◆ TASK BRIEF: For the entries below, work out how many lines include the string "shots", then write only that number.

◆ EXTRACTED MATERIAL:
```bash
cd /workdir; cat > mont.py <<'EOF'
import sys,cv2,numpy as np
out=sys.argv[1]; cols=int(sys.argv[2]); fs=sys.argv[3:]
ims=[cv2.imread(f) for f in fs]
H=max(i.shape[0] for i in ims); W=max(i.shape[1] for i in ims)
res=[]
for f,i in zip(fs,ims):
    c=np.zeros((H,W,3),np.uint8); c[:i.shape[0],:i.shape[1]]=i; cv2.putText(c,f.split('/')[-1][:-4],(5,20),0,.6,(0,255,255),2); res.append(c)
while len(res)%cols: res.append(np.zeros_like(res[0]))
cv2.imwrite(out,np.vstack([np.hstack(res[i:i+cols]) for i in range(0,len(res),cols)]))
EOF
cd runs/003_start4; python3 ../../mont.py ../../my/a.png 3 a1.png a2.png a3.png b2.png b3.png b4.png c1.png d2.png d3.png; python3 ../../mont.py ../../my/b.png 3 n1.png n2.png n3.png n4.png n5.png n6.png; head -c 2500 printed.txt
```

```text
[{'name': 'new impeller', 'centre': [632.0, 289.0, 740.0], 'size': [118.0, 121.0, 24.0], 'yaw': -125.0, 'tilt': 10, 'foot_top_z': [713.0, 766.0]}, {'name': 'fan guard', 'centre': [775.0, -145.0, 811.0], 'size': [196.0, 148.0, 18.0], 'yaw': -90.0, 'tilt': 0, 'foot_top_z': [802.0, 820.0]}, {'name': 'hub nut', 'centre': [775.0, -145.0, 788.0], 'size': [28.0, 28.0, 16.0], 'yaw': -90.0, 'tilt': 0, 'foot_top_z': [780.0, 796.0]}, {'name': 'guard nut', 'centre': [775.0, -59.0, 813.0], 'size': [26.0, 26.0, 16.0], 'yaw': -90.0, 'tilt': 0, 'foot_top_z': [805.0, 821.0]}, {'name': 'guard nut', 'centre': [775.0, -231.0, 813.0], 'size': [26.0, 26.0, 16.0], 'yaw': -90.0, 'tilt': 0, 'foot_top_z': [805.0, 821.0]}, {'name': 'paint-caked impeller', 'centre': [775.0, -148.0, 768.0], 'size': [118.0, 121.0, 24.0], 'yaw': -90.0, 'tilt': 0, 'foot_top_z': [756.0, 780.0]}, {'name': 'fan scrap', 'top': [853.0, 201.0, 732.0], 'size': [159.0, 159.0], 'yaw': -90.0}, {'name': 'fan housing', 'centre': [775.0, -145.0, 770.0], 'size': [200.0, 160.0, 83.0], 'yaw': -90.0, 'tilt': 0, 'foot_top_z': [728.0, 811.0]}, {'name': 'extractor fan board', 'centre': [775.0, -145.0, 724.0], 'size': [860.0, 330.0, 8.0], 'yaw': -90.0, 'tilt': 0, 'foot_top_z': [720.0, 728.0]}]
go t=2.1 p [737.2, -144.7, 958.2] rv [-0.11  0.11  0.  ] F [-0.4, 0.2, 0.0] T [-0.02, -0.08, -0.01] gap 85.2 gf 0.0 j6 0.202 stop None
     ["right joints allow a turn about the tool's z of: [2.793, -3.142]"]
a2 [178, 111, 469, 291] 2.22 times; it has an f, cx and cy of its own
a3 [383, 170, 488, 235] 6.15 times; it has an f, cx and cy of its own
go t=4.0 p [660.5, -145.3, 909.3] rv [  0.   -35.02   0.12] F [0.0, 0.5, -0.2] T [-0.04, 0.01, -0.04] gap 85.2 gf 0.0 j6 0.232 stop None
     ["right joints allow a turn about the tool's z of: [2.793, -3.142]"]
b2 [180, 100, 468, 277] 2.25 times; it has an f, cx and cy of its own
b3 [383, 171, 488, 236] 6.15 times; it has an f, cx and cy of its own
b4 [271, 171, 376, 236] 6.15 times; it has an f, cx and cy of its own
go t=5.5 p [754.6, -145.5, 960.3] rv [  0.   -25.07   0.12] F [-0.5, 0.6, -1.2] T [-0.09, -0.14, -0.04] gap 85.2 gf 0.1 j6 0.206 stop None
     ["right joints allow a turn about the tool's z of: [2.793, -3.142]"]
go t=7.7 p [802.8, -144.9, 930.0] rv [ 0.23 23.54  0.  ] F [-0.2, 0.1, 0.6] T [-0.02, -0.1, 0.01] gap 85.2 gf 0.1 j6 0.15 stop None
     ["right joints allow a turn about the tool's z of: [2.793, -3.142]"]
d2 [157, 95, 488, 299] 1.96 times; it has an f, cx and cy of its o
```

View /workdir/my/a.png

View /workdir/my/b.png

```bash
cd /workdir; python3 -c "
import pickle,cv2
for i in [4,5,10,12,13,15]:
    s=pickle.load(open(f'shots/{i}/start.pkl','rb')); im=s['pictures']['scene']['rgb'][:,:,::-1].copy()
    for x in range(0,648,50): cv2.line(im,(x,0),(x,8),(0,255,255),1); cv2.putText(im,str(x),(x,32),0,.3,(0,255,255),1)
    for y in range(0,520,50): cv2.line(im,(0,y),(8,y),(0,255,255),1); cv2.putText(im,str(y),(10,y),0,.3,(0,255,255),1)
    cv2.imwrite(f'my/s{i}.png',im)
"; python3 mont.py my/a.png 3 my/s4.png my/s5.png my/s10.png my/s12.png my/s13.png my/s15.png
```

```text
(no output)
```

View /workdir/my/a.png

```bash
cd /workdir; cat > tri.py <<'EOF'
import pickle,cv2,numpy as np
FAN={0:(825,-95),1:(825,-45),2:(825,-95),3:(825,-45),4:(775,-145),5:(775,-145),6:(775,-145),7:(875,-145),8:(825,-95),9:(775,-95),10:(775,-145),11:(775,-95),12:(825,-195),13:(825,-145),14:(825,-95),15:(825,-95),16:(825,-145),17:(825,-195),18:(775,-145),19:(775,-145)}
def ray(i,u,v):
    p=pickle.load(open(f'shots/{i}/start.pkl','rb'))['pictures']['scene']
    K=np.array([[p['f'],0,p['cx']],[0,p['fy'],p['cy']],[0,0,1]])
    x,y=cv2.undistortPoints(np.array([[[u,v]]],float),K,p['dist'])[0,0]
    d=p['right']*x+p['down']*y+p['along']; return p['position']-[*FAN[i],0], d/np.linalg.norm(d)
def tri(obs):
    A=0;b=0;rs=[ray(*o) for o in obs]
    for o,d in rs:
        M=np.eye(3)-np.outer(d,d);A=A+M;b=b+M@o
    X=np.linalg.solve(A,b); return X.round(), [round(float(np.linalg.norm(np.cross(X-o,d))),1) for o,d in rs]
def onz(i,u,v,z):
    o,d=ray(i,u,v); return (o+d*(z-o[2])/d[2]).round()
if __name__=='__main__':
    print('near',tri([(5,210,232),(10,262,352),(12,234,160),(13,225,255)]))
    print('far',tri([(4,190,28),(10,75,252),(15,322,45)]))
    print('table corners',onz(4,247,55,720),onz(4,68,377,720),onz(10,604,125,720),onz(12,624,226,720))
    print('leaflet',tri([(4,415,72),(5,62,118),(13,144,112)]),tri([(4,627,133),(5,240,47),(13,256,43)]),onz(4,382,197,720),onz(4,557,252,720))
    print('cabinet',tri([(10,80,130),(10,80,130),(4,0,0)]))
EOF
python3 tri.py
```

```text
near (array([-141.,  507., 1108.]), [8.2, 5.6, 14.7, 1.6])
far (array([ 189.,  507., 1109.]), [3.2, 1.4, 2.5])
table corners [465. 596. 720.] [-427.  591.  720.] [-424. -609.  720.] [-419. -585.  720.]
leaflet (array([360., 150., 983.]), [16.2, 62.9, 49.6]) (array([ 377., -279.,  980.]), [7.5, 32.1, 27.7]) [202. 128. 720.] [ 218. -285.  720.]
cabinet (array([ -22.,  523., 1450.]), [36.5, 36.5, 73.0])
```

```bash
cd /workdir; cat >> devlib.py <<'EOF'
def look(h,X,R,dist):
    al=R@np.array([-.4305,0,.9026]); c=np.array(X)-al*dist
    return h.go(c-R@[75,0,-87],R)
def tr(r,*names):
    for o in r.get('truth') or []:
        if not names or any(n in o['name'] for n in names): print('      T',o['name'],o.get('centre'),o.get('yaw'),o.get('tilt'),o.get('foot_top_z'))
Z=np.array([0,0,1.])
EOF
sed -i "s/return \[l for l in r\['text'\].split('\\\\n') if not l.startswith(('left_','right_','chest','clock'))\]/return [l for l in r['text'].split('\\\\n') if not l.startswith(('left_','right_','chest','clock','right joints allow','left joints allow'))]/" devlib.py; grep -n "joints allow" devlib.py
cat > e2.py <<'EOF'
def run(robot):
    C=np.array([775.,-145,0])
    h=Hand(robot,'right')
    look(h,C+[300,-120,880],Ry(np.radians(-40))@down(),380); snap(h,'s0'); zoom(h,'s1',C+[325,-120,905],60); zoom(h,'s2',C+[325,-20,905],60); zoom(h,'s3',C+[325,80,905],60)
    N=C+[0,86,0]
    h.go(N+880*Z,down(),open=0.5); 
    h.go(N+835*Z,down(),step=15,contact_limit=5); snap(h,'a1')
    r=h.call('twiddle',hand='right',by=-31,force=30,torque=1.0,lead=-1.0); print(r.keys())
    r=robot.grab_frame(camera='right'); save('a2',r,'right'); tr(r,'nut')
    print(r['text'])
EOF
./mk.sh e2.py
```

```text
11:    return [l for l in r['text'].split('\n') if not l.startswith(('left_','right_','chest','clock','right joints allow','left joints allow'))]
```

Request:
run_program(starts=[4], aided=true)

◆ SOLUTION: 2